Each path has its own rolling stone
If you roll a tube of glue on an inclined surface, its path traces a straight line. The ice cream cone follows the curve of a semicircle. Other shapes have a more surprising trajectory, such as a spherical shape that adopts a sinusoidal oscillation. But, instead of starting with the object to determine its path, is it possible to design an object that will follow a predetermined path? That’s what Yaroslav Sobolev and his colleagues at the Institute of Basic Sciences in Ulsan, South Korea, did: they showed that on almost every imaginable path, there is an object rolling along that path. They even developed an algorithm to design these objects, called trajectories.
The idea came to Yaroslav Sobolev by manually shaping a ball of clay.

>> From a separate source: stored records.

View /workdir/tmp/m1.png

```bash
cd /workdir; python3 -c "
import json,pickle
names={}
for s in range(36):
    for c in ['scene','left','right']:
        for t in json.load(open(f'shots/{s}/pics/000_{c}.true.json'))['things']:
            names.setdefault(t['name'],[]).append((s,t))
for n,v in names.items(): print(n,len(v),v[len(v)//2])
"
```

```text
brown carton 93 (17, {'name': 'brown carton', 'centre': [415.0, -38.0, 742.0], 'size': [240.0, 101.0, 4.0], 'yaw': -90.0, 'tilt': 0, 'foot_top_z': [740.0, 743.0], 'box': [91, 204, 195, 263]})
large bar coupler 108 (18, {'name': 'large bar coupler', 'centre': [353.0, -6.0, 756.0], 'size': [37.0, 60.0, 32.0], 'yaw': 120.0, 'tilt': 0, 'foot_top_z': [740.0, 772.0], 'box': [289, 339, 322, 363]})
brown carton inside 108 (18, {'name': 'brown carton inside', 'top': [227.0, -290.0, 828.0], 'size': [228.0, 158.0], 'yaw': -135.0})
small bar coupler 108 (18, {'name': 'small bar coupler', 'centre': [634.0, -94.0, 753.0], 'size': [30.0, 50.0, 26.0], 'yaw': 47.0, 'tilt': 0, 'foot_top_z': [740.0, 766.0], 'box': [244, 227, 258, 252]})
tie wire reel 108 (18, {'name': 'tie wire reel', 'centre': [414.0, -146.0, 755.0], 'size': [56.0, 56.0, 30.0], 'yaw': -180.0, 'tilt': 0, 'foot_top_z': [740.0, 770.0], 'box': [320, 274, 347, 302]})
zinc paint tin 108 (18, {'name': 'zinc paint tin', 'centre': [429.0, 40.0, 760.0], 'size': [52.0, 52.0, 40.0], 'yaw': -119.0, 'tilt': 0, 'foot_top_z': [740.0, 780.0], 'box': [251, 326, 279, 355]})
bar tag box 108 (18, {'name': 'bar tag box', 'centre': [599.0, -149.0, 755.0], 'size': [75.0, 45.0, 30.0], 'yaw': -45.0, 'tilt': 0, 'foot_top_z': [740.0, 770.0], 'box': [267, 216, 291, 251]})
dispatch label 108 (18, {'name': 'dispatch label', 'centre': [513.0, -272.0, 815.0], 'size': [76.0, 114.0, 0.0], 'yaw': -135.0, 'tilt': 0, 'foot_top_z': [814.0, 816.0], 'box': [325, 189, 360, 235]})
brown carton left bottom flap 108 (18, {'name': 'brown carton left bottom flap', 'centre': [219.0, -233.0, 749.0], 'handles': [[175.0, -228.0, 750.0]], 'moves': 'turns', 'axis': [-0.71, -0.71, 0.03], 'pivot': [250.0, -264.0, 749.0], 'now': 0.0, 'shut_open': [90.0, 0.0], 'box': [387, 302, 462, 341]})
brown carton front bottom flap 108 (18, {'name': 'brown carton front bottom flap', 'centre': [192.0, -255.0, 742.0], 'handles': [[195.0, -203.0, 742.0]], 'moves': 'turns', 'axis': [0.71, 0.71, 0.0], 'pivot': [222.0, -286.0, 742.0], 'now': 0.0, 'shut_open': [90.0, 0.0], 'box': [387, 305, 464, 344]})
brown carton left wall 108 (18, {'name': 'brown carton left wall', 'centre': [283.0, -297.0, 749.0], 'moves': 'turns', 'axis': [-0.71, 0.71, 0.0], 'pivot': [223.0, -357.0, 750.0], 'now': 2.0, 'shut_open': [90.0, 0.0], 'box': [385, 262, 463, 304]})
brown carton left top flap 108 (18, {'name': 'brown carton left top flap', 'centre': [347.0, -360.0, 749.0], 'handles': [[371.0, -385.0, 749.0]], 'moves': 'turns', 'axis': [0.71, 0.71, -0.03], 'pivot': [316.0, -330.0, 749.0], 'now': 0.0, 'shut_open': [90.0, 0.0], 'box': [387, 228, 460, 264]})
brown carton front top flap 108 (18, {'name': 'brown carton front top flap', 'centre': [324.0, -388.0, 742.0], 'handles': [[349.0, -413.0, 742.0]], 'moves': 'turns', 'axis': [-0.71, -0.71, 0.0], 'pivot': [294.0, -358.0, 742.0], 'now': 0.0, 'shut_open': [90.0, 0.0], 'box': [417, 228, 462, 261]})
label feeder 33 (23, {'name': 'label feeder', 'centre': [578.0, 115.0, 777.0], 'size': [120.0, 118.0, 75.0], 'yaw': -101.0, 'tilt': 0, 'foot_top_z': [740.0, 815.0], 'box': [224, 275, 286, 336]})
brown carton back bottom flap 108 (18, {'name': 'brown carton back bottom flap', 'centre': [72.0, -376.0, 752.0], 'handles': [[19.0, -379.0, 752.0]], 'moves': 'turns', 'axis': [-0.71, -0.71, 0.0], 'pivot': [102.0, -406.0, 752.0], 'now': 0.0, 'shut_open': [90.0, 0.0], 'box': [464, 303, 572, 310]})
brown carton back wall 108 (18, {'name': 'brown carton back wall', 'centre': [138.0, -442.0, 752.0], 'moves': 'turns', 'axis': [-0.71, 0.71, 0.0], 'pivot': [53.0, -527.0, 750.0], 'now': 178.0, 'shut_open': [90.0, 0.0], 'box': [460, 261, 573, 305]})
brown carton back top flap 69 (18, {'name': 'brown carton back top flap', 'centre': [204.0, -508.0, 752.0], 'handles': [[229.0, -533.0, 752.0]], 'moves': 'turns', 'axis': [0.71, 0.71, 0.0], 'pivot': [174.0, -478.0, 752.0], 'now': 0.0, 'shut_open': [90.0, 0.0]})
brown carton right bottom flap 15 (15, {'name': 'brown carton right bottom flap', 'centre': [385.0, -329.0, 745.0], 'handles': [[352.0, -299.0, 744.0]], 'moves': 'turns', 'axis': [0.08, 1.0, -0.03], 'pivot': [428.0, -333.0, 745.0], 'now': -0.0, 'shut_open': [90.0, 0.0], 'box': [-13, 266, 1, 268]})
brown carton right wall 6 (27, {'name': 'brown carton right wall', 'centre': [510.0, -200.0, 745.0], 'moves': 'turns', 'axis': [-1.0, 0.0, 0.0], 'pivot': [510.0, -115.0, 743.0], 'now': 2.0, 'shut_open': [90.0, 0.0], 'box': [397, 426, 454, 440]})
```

By making the ball follow the path he wanted it to take and gently pressing it to flatten its surface, the researcher obtained an object that followed the path well when it rolled.
The algorithm proposed by the researchers is based on this measurement. But instead of sculpting the initial ball by rolling it, it is cut. For example, if the track consists of a straight line, then the ball in this part should behave like a cylinder and be cut accordingly. “Once you have all this shavings done, you have a complex but well-defined structure as a mathematical object. The remaining challenge is to print it in 3D,” notes Jean-Pierre Ekman, a researcher in mathematics and theoretical physics at the University of Geneva, who participated in the study. In 3D, you have to go through the triangulation step (cutting the surface into small triangles).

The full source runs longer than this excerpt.